Bukan tanpa sebab, ia menjawab cepat dan datar. Hatinya sudah tak mampu lagi menerima beban dan rasa sakit, hingga membuatnya mati rasa. Air mata yang sedari tadi ditahannya agar tidak tumpah mendadak menguap dan embun tipis dalam kedua bola matanya seolah ikut menguap.
“Masih ada,” jawab Ibrahim lagi. Aisyah hanya mengangguk dengan tatapan kosong.
“Setelah ijab qabul, Nurul akan dibawa ke rumah ini dan tinggal di rumah ini. Ada satu kamar yang kosong di lantai dua, tetapi Nurul ‘kan sedang hamil ... tidak baik untuknya naik turun tangga. Bagaimana kalau.” Bapak mertuanya tak melanjutkan kalimatnya. Tampaknya Aisyah sudah dapat mencerna ucapannya.
“Aku yang akan pindah ke kamar di lantai atas, Abi. Biarkan Nurul di kamar utama dengan Mas Wahid. Aku tidak keberatan,” jawab Aisyah lugas diakhiri senyum datarnya. “Masih ada lagi?” tanyanya lagi.
Bapak mertuanya menggeleng, lalu Aisyah menatap ibu mertuanya dan wanita itu juga menggeleng. “Kalau begitu aku pamit, ya! Aku akan membersihkan kamar atas dan memindahkan semua pakaianku, jadi besok pagi Nurul sudah langsung ke kamar utama,” tukas Aisyah tanpa jeda.
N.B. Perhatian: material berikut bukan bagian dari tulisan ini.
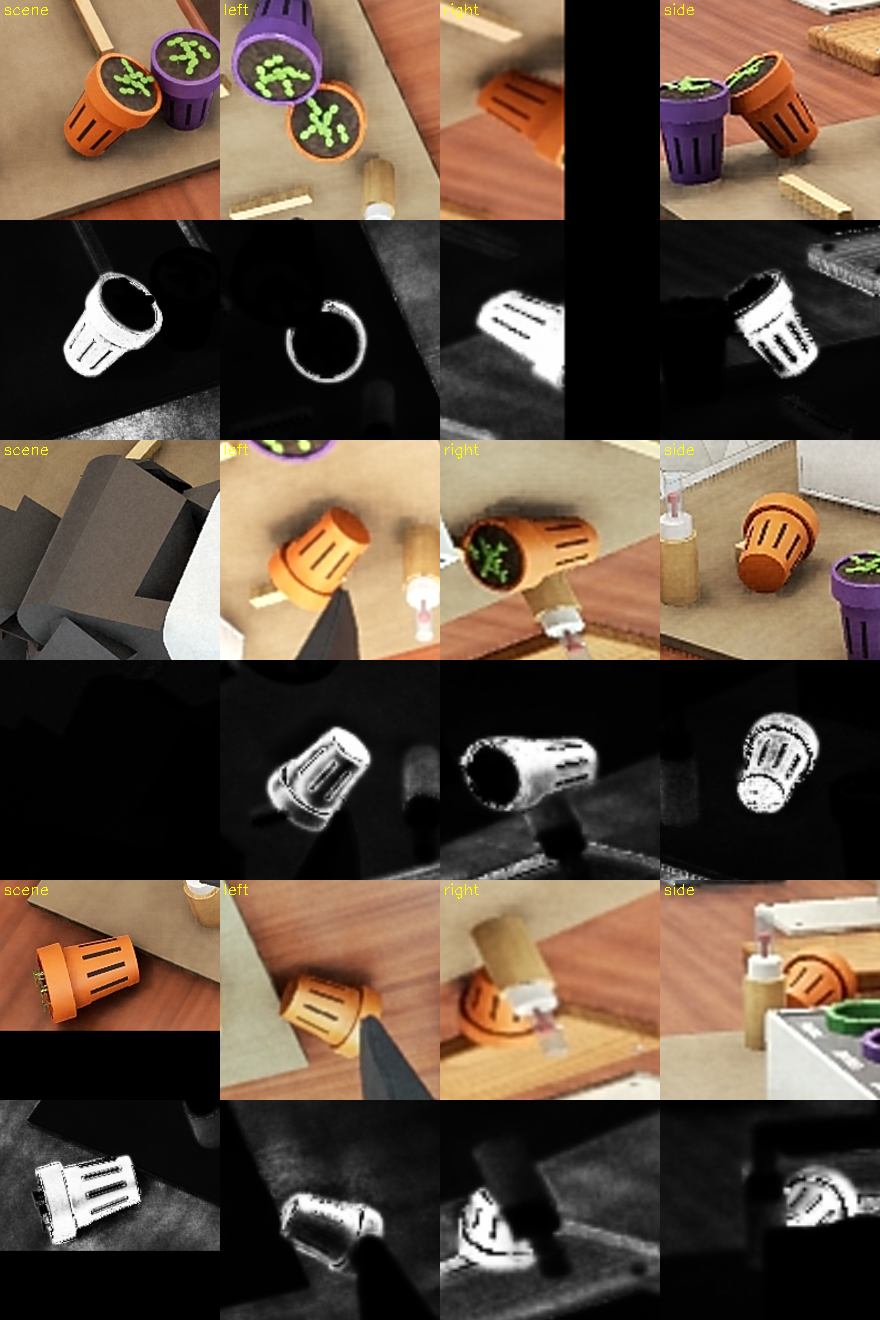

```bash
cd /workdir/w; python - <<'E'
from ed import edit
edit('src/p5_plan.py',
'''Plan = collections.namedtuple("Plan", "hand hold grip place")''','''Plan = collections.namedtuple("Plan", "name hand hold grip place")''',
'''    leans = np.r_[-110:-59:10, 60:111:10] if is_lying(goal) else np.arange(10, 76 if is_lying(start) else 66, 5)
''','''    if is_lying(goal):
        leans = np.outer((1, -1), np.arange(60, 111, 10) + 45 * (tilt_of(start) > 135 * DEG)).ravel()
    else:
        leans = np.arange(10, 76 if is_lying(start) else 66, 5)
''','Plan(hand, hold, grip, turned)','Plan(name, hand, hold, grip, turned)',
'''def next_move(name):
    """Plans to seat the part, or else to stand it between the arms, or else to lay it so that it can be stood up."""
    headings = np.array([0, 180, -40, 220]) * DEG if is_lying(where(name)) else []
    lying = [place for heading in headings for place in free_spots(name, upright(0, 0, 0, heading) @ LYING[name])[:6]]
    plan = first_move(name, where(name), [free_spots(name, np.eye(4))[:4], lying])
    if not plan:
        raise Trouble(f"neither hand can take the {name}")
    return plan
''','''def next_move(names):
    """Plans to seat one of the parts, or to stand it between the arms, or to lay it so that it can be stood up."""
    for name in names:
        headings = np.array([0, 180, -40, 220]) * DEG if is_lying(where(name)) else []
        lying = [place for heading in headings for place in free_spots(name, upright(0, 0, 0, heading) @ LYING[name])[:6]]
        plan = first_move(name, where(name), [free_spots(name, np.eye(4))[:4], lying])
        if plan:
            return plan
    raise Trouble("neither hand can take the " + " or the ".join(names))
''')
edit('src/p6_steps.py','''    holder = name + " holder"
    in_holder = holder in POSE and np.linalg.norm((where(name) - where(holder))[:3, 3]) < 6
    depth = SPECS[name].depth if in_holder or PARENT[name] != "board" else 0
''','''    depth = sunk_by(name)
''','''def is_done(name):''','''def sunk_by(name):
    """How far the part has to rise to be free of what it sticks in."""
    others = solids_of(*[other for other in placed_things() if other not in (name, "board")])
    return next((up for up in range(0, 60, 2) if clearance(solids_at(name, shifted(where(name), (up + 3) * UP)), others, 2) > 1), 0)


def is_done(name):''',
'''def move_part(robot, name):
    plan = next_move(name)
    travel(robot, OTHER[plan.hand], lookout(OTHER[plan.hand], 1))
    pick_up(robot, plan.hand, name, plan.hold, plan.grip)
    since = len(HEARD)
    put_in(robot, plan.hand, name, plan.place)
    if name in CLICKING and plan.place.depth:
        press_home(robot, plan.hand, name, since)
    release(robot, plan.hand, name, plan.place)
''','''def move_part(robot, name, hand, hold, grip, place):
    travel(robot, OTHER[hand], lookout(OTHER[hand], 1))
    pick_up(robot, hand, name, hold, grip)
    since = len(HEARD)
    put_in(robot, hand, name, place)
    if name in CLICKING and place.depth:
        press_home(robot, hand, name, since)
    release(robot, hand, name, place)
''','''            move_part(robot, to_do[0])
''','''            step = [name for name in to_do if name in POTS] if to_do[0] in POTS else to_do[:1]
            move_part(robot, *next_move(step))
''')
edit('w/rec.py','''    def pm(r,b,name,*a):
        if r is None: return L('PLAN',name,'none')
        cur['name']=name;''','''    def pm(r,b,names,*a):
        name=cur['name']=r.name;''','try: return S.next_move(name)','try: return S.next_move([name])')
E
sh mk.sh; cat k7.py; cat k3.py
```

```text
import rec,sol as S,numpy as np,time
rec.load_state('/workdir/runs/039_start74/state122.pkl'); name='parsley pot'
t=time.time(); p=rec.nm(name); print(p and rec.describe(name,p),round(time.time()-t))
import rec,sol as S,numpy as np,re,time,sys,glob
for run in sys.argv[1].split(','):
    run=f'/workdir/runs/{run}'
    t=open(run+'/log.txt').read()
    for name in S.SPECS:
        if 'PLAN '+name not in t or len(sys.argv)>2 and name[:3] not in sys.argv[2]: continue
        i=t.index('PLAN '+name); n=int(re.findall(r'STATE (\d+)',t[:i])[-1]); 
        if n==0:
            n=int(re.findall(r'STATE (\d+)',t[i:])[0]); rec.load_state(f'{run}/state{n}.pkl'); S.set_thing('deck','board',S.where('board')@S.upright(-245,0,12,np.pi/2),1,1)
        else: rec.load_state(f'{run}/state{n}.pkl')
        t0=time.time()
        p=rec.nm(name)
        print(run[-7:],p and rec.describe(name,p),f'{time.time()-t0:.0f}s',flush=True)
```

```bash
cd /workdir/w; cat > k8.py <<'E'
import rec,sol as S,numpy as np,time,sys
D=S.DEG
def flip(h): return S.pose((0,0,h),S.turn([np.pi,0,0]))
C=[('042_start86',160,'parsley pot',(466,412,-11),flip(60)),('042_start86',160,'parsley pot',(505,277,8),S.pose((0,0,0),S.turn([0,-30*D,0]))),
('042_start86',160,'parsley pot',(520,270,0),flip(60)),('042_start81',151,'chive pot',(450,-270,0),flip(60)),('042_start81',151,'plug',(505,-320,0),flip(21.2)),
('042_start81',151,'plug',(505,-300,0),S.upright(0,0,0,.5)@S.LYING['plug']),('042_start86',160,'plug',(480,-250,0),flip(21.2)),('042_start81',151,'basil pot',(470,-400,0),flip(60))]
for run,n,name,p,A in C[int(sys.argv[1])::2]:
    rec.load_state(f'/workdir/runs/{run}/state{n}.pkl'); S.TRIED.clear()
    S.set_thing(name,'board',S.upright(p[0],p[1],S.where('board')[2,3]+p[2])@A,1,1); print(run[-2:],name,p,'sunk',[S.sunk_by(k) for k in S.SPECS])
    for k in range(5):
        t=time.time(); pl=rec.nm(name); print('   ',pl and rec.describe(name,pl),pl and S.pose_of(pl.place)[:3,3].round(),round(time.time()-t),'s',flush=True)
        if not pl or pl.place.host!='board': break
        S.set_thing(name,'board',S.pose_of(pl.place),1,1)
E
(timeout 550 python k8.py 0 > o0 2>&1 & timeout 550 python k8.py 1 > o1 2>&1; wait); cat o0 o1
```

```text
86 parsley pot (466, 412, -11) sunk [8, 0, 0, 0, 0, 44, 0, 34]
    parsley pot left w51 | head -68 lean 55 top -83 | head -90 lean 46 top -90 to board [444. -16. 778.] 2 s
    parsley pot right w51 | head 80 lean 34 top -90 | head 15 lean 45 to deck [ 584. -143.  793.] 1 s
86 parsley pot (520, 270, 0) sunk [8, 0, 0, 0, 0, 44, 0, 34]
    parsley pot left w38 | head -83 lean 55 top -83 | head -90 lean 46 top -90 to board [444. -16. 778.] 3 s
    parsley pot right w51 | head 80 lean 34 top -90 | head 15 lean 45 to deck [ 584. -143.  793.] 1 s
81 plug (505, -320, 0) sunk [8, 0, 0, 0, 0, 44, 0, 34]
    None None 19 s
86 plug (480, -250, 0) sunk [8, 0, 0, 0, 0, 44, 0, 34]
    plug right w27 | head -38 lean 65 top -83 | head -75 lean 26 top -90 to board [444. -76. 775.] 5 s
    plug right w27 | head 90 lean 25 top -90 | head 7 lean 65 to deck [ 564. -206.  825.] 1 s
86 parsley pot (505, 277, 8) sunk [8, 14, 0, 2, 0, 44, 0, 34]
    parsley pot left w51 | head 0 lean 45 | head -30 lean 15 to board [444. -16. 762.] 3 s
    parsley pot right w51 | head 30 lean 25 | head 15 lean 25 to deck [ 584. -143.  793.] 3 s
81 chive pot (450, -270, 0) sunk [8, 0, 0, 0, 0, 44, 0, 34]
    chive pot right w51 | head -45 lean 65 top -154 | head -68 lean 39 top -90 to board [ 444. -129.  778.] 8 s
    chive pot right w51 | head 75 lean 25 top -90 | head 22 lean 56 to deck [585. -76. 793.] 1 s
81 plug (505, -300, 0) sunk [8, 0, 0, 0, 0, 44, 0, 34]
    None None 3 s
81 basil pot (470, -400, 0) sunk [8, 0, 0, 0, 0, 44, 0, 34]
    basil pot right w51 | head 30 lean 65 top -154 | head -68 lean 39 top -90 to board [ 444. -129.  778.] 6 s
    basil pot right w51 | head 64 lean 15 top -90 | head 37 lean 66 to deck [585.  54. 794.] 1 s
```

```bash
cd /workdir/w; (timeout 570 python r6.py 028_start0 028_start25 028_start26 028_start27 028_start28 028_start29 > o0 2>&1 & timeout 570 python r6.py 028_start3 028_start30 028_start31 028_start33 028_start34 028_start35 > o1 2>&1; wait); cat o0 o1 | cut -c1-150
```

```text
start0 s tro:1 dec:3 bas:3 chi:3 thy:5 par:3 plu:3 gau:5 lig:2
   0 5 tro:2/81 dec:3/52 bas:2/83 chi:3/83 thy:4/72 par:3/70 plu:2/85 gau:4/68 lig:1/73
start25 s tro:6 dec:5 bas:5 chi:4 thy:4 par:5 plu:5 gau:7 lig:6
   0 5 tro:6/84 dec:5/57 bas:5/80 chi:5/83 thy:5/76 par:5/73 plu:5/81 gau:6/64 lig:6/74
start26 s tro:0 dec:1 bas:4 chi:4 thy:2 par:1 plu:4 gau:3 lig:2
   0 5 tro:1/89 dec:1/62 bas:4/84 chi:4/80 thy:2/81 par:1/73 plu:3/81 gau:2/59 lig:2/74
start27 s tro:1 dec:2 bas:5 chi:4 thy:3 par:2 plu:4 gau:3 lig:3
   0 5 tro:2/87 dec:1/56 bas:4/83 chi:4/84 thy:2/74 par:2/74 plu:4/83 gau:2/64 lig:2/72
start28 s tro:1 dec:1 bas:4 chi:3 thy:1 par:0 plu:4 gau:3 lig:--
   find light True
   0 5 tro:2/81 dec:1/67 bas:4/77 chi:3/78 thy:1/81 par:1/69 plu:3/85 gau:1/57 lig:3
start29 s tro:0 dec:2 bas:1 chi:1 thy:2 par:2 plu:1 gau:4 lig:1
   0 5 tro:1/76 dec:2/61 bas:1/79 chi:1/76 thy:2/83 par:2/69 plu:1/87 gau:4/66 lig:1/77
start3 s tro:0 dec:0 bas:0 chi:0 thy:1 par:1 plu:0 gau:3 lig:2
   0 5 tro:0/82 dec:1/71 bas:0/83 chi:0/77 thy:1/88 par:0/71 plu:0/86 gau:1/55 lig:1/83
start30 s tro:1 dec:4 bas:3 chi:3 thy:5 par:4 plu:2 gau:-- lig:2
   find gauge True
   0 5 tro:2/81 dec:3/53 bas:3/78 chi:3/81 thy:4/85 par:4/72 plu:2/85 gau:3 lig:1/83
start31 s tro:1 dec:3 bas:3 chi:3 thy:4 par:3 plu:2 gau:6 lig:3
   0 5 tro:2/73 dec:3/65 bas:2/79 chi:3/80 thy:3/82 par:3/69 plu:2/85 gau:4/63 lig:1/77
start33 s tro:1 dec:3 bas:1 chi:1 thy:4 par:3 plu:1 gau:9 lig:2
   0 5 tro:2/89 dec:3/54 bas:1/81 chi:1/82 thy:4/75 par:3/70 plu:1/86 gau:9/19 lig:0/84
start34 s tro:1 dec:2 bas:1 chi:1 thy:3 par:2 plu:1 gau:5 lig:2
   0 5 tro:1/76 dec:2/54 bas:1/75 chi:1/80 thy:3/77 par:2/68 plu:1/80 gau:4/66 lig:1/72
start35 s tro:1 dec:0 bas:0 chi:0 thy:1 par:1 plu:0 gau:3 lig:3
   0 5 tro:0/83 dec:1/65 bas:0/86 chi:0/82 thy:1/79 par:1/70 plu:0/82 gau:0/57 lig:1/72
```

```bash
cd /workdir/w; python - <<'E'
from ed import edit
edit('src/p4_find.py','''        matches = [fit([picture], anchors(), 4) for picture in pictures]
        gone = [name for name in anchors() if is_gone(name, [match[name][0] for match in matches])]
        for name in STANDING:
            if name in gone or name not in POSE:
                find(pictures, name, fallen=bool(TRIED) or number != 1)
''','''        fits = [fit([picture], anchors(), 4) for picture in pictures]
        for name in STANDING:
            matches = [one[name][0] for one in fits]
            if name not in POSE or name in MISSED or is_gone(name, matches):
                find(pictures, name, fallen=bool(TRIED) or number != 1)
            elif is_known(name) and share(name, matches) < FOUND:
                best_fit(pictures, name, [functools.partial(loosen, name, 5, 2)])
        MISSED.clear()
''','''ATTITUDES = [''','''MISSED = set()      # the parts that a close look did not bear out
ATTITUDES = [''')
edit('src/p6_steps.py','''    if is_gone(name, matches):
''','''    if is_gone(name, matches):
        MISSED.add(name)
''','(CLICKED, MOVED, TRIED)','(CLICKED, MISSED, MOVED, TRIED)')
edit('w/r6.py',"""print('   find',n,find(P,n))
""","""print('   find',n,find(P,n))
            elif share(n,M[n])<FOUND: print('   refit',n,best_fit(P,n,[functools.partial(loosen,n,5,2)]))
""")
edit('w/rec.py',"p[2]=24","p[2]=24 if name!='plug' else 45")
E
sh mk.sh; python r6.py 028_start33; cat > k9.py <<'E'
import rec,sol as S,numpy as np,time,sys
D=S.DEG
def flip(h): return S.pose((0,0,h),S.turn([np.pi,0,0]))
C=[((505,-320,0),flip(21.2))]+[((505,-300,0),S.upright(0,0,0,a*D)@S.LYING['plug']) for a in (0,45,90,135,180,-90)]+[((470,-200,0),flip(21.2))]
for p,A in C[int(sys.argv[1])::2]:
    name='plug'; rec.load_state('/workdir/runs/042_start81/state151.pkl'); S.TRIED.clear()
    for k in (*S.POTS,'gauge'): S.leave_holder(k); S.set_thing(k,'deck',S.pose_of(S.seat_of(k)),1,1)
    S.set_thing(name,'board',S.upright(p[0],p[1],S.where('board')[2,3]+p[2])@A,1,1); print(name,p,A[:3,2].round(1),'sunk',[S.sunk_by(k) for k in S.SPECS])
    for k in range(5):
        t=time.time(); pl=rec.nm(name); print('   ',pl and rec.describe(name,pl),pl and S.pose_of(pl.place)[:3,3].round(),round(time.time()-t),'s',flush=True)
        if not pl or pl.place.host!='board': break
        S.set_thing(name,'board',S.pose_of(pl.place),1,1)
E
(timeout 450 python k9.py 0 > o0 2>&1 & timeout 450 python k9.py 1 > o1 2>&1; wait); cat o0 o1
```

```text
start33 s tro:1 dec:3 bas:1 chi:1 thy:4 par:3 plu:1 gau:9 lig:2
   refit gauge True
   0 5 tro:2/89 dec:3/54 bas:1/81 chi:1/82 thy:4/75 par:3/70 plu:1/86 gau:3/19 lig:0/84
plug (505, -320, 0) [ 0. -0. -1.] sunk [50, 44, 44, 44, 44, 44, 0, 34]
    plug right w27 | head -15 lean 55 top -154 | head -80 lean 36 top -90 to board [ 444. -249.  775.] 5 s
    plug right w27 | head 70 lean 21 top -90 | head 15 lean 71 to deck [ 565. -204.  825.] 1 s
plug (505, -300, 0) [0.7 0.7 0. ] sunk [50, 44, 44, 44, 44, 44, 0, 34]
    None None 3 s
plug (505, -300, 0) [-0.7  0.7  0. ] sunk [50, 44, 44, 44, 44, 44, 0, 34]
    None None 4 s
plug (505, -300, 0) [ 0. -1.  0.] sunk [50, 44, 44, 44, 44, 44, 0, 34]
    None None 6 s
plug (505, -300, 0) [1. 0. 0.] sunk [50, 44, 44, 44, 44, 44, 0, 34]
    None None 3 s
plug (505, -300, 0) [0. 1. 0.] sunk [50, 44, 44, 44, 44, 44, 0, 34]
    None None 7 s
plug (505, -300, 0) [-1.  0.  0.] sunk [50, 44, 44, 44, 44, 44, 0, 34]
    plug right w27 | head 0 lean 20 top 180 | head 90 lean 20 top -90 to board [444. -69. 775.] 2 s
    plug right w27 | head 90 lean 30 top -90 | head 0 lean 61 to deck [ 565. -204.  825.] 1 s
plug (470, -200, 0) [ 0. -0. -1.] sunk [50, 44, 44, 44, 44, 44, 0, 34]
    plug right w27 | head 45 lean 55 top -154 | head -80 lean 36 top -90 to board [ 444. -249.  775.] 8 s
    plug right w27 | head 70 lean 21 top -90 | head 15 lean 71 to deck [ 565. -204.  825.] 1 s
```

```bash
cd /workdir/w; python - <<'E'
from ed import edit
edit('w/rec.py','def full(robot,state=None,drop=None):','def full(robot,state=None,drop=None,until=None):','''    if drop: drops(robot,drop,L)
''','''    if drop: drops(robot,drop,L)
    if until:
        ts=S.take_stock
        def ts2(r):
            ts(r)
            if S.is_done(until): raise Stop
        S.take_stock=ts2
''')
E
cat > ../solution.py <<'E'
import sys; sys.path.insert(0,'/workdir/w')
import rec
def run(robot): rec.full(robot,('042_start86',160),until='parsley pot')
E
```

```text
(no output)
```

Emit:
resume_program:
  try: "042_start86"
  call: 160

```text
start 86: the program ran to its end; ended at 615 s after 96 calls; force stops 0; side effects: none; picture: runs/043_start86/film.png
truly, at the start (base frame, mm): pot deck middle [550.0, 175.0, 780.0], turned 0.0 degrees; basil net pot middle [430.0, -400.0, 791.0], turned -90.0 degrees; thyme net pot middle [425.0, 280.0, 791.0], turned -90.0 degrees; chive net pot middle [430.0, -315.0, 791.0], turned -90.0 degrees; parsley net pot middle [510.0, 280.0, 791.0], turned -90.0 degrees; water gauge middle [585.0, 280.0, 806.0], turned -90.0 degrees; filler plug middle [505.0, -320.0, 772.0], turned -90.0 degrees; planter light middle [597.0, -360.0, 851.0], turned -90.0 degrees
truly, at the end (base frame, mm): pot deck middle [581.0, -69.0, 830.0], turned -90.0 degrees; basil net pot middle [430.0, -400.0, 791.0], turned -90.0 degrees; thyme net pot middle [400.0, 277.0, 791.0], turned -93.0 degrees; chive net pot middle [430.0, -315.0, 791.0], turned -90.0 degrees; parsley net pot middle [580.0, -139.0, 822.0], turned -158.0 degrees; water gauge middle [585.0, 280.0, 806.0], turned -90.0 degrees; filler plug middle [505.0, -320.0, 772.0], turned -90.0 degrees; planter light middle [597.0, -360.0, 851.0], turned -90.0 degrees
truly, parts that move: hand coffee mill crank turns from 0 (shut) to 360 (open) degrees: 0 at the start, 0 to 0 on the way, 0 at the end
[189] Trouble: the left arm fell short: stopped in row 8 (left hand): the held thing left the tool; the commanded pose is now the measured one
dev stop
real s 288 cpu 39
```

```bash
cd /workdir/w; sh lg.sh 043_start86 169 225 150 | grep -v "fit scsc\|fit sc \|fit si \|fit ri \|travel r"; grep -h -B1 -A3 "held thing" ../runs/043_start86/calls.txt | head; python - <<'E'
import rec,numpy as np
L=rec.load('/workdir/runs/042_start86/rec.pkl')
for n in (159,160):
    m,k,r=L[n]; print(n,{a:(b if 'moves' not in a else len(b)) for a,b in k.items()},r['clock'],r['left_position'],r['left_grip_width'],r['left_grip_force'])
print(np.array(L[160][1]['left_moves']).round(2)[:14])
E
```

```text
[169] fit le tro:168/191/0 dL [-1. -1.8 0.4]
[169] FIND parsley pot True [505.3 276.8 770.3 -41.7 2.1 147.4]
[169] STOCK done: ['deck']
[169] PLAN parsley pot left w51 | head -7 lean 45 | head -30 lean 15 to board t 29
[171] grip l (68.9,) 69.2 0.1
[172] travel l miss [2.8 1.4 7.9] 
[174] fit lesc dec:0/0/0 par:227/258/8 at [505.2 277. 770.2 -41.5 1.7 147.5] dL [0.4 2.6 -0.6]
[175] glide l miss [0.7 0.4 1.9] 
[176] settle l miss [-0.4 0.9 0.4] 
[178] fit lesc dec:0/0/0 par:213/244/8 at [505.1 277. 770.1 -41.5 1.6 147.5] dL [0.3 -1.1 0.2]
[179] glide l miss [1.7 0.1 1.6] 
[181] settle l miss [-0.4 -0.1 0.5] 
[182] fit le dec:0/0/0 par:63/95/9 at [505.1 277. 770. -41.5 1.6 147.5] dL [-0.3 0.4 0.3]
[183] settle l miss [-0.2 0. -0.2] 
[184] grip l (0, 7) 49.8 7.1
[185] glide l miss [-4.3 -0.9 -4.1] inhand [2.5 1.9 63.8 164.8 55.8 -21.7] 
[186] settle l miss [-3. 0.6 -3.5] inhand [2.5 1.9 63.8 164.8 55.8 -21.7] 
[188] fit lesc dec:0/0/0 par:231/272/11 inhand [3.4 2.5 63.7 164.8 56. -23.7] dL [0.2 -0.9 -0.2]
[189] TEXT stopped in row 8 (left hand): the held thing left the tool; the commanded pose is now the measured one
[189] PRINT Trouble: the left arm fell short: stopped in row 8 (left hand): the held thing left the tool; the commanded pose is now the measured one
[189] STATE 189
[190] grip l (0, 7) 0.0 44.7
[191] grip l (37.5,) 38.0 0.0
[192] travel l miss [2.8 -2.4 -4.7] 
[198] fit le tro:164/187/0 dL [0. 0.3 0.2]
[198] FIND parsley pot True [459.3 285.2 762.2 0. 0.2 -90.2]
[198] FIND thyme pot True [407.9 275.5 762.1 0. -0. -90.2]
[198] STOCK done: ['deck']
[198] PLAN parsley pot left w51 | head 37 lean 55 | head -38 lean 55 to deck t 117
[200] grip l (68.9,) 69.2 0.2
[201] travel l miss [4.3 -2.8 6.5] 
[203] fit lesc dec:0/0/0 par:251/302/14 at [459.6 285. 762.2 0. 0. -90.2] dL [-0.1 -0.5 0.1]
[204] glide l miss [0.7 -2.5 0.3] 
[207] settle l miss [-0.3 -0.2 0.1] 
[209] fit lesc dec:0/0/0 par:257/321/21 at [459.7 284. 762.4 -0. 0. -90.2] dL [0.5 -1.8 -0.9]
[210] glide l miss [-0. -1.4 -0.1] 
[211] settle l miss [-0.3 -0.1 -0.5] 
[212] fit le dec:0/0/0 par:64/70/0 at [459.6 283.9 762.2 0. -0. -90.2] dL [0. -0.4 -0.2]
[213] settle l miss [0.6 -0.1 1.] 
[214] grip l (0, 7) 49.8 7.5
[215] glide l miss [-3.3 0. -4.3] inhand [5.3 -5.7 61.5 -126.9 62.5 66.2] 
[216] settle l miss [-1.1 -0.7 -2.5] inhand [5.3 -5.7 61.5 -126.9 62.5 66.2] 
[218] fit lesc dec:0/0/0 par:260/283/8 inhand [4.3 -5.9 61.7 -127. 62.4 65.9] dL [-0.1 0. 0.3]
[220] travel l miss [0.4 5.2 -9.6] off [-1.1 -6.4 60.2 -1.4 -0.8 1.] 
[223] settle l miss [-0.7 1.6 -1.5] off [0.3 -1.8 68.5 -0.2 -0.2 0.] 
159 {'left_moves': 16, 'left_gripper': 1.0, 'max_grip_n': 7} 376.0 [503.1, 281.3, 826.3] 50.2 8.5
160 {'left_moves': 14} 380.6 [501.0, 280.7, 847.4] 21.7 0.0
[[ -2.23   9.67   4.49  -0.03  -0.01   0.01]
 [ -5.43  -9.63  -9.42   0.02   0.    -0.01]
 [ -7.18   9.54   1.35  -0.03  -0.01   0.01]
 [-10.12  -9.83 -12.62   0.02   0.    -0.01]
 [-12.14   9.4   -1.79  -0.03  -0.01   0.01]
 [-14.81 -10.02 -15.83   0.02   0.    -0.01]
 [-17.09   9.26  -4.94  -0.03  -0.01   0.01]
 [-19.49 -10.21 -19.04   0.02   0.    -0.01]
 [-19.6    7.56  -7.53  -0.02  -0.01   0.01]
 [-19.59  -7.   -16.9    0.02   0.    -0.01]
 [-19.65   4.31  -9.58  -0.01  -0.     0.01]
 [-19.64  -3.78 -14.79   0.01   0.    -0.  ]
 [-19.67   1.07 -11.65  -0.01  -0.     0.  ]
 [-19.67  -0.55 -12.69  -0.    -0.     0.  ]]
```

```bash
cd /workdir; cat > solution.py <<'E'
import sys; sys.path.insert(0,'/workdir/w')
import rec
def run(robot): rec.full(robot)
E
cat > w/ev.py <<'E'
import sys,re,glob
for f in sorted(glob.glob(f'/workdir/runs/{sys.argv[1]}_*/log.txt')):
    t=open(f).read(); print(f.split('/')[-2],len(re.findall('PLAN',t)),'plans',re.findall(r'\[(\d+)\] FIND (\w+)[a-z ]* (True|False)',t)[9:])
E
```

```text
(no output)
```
Rahma dan Ibrahim saling bertukar pandang dengan tatapan bersalah. Sementara Wahid terus menggenggam tangan istrinya, berharap Aisyah mau menoleh padanya. Sayangnya, wanita itu sama sekali tak ingin menatap wajah suaminya. Tatapannya kosong menatap ke arah meja yang masih dipenuhi suguhan untuk tamunya tadi.
“Aisyah,” panggil Rahma lembut, hingga wanita itu menatapnya dan mempertahankan kedua bola matanya agar tidak menciptakan embun tebal.
Wanita itu hanya berguman pelan, sebagai jawaban panggilan namanya. Wajah Rahma terlihat ragu dan penuh sesal, tetapi Aisyah sama sekali tak melihatnya. Jika Aisyah berani, ia ingin mengumpati wanita itu. Akan tetapi, ia memilih diam menunggu mertuanya bersuara seraya menata hatinya.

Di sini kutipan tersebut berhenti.